Разумеется, Тел вор знал, как сильно Юнгильда обижена на Хатгерна, и догадывался, кого она желает видеть во главе герцогства, но продолжал надеяться на ее благоразумие. Искренне веруя, что достаточно им сесть всем вместе в кабинете и обсудить претензии герцогини. А после останется лишь выдворить из дворца Ральену и послать Лархоя наместником в один из богатых южных городов. И тогда Юнгильда займет во дворце подобающее ей место, а он сможет тайком любоваться точеными чертами ее холеного, хотя и слегка увядшего лица.
Но ее милость страшно разозлилась, узнав о бегстве сына с лаэйрой и об убийстве Бретты. Орала на Регорса так, словно была скандальной торговкой с городского рынка, а он — мелким воришкой, укравшим у нее пучок редиски. В запале Юнгильда проговорилась насчет своих истинных планов, в единый миг свергнув несчастного генерала с вершины хрустальной башни его иллюзорного замка в глубокий ров, наполненный нечистотами.
А немного поостыв и спохватившись, несказанно изумилась, обнаружив перед собой предусмотрительного, бдительного и непоколебимо уверенного в правоте своих действий командующего армией вместо готового ради нее на все наивного солдафона. Она пыталась рыдать и взывать к его былым чувствам, но генерал уже совершенно прозрел и лезть в пучину розового тумана более не желал. Да и не смог бы, острая боль от сознания своего предательства отравляла каждый миг его существования.
И она только многократно усилилась после того, как вернулся с пустыми руками отряд гвардейцев, взятый Меркелосом для поимки беглецов. С того дня по казармам пошли гулять рассказы о последних словах герцога, загнанного вместе с молодой женой в непроходимое ущелье. Выслушав их от верного шпиона, Регорс побелел как стенка и с того момента надеялся только на чудо, отправив на поиск господина и его жены отряд лучших следопытов. Однако они не обнаружили ни малейших следов не только герцогской четы, но и трупа советника Меркелоса, оказавшегося тайным шпионом Юверсано.
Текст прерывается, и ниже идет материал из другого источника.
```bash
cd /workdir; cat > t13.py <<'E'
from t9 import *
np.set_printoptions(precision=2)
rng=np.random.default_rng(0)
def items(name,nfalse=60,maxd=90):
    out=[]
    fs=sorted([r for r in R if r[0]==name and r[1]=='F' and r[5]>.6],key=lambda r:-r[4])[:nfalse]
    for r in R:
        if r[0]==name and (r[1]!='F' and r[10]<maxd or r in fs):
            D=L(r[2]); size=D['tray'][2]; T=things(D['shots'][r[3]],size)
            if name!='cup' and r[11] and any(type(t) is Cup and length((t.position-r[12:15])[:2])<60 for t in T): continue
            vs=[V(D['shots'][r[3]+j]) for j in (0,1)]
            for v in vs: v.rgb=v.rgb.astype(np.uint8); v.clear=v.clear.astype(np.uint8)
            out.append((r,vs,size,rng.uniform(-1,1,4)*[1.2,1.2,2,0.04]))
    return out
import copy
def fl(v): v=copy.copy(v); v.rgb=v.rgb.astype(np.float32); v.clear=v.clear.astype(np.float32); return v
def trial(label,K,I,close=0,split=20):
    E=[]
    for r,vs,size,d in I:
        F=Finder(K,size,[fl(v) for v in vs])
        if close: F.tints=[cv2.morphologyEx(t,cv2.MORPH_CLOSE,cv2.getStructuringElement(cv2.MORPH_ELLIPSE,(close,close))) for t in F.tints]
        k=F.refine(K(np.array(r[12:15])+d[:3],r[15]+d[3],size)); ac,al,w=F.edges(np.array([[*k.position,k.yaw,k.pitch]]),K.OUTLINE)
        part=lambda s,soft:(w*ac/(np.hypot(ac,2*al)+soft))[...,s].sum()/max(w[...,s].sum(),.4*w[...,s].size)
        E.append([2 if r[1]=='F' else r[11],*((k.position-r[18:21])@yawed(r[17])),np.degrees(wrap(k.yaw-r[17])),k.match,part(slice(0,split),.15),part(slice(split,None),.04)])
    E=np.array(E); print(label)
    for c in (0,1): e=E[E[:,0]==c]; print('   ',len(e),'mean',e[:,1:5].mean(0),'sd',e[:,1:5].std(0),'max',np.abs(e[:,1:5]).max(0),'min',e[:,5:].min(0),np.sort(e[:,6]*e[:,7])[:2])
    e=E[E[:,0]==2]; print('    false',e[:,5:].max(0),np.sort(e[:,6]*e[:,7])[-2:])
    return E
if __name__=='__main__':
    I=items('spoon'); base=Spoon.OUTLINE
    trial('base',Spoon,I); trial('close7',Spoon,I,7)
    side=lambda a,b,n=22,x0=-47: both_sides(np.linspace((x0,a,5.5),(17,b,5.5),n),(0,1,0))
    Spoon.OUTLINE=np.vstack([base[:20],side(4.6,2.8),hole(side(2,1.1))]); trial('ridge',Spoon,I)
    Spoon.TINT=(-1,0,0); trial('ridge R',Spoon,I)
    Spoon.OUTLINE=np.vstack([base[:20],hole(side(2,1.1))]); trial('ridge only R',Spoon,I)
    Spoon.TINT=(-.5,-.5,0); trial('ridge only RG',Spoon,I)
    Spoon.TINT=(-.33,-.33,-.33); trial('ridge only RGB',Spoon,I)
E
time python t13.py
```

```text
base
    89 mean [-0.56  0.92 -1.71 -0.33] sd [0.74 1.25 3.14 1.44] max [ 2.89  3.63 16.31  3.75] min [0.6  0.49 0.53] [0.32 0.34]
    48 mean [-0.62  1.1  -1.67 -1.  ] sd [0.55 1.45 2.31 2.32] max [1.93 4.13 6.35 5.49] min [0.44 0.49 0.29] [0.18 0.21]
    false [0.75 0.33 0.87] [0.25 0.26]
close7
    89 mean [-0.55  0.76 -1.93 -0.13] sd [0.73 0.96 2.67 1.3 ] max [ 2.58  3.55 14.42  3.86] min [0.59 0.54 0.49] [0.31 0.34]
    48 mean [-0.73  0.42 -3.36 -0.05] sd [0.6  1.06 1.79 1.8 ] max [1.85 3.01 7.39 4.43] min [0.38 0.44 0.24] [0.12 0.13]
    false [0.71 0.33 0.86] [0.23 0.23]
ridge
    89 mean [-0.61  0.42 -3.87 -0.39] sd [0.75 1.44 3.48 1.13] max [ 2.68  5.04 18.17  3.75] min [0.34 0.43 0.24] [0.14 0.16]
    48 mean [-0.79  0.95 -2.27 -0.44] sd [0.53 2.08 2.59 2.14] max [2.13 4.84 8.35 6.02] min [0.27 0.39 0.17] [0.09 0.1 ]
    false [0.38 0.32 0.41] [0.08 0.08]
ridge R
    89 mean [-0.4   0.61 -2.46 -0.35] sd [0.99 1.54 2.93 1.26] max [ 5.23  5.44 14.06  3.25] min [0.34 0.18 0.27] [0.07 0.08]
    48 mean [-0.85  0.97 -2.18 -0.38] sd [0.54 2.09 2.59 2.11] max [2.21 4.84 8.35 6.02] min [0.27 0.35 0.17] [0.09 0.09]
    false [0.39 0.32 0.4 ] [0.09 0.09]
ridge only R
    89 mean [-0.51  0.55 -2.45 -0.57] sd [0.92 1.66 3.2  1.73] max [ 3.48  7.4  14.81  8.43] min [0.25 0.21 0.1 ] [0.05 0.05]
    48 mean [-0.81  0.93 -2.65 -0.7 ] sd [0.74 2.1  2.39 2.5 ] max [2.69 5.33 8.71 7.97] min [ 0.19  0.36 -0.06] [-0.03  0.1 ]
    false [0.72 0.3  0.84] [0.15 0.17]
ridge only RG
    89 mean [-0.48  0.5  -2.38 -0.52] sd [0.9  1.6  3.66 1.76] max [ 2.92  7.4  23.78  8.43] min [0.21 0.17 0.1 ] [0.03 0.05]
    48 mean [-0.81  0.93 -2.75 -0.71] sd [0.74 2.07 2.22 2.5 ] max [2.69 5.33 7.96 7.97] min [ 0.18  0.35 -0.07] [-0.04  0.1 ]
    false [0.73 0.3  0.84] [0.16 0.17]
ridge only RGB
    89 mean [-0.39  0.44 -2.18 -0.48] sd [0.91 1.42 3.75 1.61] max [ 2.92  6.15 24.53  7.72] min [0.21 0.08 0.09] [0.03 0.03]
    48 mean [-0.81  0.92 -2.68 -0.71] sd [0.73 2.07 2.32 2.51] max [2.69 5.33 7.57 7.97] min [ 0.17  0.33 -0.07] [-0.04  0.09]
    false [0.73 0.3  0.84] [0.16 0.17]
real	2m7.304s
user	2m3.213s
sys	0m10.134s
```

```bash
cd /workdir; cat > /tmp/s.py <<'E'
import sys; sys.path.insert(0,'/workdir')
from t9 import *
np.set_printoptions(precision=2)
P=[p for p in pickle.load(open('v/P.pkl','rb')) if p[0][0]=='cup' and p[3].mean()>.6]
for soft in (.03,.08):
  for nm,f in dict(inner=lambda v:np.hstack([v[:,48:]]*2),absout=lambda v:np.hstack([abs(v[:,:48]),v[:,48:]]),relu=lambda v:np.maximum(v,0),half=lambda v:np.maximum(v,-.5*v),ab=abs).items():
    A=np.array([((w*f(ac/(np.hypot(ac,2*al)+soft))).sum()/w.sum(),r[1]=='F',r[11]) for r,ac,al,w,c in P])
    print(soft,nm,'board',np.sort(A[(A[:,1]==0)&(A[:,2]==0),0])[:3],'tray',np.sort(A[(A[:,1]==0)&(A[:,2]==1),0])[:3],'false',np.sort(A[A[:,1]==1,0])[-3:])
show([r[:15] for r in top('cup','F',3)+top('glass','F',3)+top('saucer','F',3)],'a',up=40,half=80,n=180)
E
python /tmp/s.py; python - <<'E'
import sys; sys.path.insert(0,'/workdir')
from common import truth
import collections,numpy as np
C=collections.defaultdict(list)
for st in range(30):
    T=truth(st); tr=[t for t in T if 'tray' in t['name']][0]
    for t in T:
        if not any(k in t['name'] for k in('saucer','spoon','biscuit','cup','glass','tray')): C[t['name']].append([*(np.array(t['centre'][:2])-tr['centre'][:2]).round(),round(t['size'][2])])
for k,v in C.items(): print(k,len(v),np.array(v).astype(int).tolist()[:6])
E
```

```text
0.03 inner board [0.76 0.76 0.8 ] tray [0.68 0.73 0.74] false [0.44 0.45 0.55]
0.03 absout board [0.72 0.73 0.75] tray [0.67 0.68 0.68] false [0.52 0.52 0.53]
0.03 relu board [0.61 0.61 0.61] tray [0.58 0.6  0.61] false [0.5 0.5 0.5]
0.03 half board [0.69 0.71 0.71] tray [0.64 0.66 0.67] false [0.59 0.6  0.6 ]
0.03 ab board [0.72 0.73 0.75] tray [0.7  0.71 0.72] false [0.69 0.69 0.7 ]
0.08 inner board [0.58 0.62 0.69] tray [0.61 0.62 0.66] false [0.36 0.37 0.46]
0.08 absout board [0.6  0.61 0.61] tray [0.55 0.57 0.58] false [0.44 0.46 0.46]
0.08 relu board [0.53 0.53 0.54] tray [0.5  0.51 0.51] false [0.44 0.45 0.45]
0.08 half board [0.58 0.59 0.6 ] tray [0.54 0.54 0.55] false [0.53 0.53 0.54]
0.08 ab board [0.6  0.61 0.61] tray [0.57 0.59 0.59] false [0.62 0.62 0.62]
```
Длинный и широкий стол в столовой был уже накрыт, и в стоявших с торца креслах, которые, но правилам, предназначались правящему герцогу и его супруге, сидели ее милость Юнгильда дэй Крисдано и Лархой, разодетые, как на торжественный прием.
— По-моему, ваша матушка не поверила в вашу подлинность, — скорбно произнес Зрадр и огорченно вздохнул.
В тот же миг кресла герцогини и ее младшего сына приподнялись и легко перелетели к одной из боковых сторон, оставляя во главе стола свободное место, куда догадливые слуги тотчас поставили два других кресла.
Хатгерн твердым шагом прошел к своему месту, уселся, и устало предложил спутникам:
— Устраивайтесь, друзья мои, где вам удобнее.
— Вы не желаете поцеловать руку вашей матушке, ваша милость? — едва придя в себя, оскорбленно осведомилась Юнгильда, неприкрыто сверля недобрым взглядом устраивающихся вокруг сына людей. — Боюсь, ваша поездка нанесла урон вашим манерам.
— Пока не желаю, — сухо ответил Харн, не обращая внимания на подколку, — сначала выясню, кто рассыпал в моих комнатах яд. И вам придется обходиться без моих поцелуев весь остаток жизни, если дознание приведет к вам.
— И какой же там был яд? — с холодной усмешкой осведомилась ее милость и поднесла к губам вилку с кусочком рыбы.
Даже не подозревая, какое потрясение вызвали в душе герцога эти слова и безразличие, с каким они прозвучали. Там рушились мосты и туманные замки, горели заповедные чащи и васильковые поля, пересыхали хрустальные родники и стремительные реки, превращались в пыль города и скалы.